Suddenly terribly excited about all of this, Colette's plan may likely devolve from take all the kids to screw responsibility after a long enough period of time. It's only when asked about the Lighthouse's musical hardware that Colette offers a sheepish raise of her brows, leaning her head to the side as she eyes Sable curiously. "Uhhh… I— I don't think so. I don't think, I mean— aside from what you brought there's anything like that here."

Stealing a glance at Tasha, Colette hides her smile behind the rim of her coffee mug, taking a sip as she continues to walk past Sable, circle around Tasha like a wandering housecat, offering a hip-check to the brunette before continuing onwards towards the living room, coming to stand beside the television on her toes, wavering from side to side as she stares at the credits scrolling across the screen.

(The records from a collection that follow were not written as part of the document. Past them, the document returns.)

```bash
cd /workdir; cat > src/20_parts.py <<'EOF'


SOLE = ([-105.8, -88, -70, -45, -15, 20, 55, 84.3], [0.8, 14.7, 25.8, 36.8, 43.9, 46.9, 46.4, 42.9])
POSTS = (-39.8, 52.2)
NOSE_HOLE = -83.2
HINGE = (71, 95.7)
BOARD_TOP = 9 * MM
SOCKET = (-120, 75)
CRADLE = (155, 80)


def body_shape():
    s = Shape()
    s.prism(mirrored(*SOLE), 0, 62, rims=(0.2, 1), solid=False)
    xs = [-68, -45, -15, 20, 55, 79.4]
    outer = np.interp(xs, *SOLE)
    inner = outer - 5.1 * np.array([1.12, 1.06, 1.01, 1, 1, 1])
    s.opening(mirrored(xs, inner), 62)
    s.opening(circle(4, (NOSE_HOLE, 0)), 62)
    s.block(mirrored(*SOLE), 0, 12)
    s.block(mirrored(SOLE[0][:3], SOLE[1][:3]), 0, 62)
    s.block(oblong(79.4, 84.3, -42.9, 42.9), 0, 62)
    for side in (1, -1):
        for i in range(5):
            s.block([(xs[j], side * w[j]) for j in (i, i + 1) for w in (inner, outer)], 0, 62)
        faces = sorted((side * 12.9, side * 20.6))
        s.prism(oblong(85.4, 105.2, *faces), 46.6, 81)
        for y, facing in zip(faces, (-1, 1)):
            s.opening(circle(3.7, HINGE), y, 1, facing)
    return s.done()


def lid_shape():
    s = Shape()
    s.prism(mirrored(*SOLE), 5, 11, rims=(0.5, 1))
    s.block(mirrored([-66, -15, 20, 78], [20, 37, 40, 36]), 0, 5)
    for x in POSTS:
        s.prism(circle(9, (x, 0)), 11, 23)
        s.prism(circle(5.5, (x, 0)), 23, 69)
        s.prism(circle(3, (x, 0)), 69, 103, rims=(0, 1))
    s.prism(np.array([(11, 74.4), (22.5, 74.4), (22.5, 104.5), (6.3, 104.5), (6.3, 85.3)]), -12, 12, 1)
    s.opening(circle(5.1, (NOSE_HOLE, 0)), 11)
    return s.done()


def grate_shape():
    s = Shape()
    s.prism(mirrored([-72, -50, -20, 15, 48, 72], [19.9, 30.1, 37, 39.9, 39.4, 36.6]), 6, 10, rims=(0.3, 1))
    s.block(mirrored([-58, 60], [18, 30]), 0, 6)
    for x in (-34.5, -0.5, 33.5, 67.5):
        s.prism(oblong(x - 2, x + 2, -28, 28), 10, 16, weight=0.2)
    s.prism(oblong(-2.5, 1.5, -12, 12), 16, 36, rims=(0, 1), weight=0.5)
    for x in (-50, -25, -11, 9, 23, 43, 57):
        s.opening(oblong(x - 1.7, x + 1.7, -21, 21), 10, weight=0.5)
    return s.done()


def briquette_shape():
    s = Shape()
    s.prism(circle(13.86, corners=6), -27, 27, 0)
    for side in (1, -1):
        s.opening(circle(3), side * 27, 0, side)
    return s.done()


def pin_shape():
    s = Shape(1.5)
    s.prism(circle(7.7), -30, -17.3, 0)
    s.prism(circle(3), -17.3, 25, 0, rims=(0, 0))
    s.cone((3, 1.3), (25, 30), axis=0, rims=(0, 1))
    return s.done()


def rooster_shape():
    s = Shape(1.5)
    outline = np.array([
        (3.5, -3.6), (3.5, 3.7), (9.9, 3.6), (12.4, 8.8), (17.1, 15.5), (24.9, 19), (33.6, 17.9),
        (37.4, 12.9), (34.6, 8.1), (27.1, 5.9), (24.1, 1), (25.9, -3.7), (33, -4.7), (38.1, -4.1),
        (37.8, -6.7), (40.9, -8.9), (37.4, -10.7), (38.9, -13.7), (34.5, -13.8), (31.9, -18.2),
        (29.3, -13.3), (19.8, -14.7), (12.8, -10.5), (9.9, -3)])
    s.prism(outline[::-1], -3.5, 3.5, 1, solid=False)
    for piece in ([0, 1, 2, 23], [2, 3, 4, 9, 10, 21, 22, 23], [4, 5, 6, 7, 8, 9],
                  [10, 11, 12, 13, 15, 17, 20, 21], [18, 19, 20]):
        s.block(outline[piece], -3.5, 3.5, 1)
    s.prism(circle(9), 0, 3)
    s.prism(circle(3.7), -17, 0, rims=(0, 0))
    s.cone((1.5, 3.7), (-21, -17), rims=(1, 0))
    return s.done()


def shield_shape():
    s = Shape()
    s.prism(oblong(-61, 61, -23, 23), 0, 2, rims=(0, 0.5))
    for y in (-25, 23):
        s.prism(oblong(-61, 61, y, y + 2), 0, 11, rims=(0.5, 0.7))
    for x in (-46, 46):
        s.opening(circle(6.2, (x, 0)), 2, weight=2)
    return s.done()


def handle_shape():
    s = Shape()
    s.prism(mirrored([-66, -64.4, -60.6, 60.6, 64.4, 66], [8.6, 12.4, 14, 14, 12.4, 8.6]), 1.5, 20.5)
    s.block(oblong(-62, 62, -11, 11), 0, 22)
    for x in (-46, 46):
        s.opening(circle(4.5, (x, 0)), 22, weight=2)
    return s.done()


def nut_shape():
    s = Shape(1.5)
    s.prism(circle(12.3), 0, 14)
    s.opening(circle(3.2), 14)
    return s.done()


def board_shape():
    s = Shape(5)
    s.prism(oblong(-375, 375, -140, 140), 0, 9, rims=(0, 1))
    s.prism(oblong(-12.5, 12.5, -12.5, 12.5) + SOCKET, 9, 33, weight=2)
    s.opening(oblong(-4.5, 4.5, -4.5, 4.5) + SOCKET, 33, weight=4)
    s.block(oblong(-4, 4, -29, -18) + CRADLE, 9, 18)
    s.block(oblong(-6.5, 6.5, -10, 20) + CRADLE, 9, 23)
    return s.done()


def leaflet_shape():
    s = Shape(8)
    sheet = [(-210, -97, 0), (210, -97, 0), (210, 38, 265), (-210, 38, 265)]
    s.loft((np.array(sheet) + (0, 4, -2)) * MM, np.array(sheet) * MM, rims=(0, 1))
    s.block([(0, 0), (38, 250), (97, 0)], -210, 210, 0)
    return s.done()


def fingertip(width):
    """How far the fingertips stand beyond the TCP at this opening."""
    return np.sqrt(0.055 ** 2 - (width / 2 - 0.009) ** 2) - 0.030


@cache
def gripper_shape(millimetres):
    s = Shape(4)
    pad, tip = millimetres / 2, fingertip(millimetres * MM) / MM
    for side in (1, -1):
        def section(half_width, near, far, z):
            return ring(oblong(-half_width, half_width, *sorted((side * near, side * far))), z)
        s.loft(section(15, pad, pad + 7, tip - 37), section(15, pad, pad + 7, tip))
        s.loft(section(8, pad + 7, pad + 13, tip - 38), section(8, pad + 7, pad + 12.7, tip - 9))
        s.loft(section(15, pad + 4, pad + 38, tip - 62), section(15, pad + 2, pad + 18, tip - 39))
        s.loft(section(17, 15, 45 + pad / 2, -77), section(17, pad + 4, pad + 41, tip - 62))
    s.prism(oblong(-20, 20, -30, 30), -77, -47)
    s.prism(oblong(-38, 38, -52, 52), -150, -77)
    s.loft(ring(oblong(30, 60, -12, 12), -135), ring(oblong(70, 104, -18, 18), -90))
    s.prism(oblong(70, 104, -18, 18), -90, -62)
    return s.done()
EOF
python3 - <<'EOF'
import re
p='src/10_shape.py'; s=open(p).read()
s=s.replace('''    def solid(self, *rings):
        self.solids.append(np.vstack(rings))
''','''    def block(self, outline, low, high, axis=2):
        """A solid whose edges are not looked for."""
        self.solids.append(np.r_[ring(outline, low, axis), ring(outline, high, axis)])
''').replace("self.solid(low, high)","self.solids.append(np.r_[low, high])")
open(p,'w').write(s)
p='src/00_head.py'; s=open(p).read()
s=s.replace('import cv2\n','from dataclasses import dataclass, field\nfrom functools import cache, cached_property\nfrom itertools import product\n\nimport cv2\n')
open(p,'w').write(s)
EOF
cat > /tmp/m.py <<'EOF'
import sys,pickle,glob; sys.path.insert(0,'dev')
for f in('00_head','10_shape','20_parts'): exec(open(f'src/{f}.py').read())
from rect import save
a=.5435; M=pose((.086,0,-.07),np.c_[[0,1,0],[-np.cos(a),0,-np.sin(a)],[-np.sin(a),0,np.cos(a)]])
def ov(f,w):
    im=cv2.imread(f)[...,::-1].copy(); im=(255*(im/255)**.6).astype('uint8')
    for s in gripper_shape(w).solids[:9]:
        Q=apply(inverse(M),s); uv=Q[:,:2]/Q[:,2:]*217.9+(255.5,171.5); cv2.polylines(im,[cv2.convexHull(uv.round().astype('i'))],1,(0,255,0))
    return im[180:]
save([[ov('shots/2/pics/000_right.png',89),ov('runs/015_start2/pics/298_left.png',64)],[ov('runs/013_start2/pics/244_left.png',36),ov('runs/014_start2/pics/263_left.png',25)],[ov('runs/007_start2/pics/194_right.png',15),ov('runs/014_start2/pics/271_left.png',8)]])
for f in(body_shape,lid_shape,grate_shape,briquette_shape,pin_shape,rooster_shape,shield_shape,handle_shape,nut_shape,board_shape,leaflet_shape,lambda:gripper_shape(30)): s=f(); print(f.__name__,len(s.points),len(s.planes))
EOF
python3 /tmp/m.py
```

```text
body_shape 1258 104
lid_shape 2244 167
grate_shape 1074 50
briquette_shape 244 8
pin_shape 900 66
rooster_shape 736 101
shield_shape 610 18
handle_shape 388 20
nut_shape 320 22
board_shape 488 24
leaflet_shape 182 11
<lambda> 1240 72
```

"Magnes," Colette flicks a look over to the sofa, "Mutant is such a bad word I can't even— " Green eyes flick to the TV, then back to Magnes. "When we put the kids to bed tonight, I am so making you watch the Rocky Horror Picture Show." How that segued from anything is anyone's guess, not even Colette understands how her mind works at times. "I saw a copy of it up in Gillian's bedroom," green eyes flick over to Tasha and Sable expectantly, "tell me you've seen it?" Then, looking back to Doyle. "Tell me you've seen it?"

Not the most appropriate movie to be discussing around children.

"Of course I've seen it, but if you think you're showing it anywhere near the kids," Eric exhales a low, rolling chuckle as he drops himself down onto the couch, leaning back and stretching his arms up over his head, folding them behind his head as he smirks over in the direction of the others, both brows raising high on his endless forehead, "You've got another thing coming. Talk about it after they've gone to sleep, okay?"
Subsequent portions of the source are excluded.